Introduction
The Centers for Medicare & Medicaid Services (CMS) released new proposed rules on October 4, 2024, targeting the Affordable Care Act (ACA) marketplace. The proposed changes, which will take effect in 2026, focus on addressing fraud, improving agent accountability, and enhancing coverage protections. CMS aims to strengthen the exchange’s operational security while providing flexibility to consumers and insurers.

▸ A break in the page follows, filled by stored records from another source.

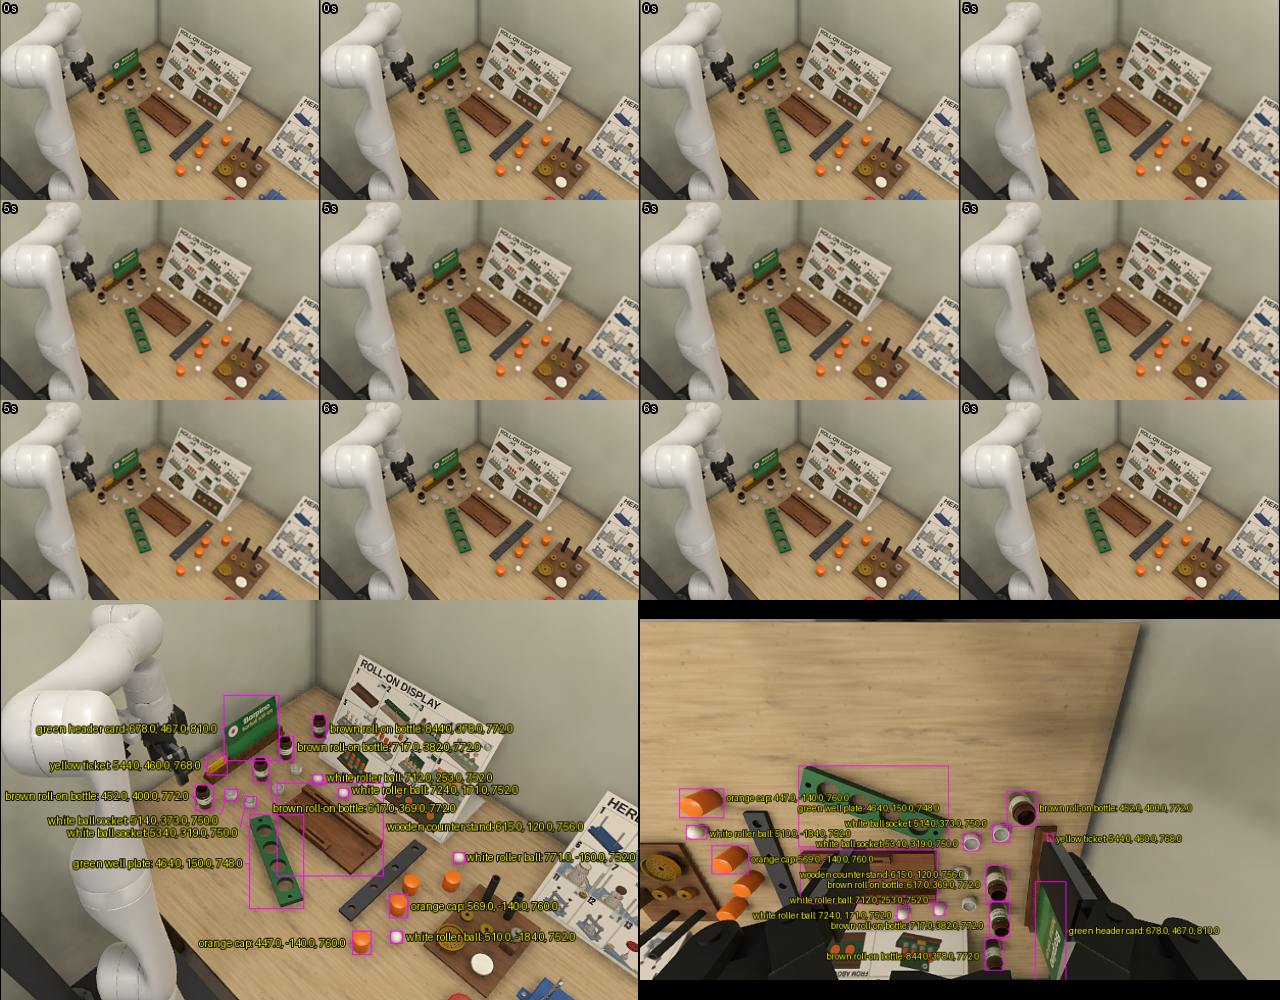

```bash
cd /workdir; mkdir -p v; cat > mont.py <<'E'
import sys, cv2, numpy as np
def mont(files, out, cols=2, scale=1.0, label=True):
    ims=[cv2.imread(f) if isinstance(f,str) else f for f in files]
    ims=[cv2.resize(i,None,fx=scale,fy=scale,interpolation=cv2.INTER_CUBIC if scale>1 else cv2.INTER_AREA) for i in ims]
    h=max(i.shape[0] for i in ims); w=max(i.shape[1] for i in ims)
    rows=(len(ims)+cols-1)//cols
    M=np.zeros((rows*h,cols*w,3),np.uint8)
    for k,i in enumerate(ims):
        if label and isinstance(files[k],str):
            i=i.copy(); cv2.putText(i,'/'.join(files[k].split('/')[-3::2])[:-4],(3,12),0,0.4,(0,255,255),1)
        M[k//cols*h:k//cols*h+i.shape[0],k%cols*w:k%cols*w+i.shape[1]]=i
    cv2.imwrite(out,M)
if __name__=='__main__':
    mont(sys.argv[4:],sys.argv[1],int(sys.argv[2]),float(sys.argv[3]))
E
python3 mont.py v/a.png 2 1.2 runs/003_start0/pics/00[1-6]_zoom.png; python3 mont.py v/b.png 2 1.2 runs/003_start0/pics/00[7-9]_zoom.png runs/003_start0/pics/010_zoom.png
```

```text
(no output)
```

Overview of the Proposed Rules
The CMS proposal aims to ensure greater transparency, reduce fraud, and streamline risk management in the ACA marketplace. These measures also address recent complaints from consumers regarding unauthorized changes to health plans and coverage enrollment without consent.
Key Changes to Agent Accountability
CMS proposes holding insurance agency lead agents responsible for violations of marketplace standards. In a significant shift, CMS will suspend agents or brokers from the exchange if they pose a security risk. This change is designed to enhance the overall trustworthiness of the marketplace by deterring agents from unethical practices.
Enhanced Consumer Protection Against Unauthorized Coverage Changes
Unauthorized changes to coverage have become a growing issue. CMS reported 74,000 complaints regarding unauthorized plan modifications and 130,000 cases of individuals being enrolled in coverage without their knowledge in the first half of 2024.
In response, CMS has already suspended over 200 agents since June on suspicion of fraud. The new rules will ensure stricter monitoring and enforcement to reduce these incidents.
New Consent Documentation Requirements
The proposed rules also introduce a model consent form for agents and brokers to obtain and document customer consent more effectively. This step aims to reduce instances of enrollees unknowingly being enrolled or moved to different plans.
Premium Payment Flexibility for Enrollees
To prevent coverage disruption due to small unpaid premiums, CMS suggests new premium payment rules. Insurers would be allowed to set fixed-dollar or percentage-based thresholds, capped at $5, enabling enrollees to maintain coverage even if they miss a small portion of their monthly premium.
Risk Adjustment Program Updates
The CMS proposal includes significant updates to the risk adjustment program, which ensures fair distribution of costs across insurers in the ACA marketplace. The updated models will incorporate data from 2020 to 2022, reflecting recent trends in healthcare usage and costs.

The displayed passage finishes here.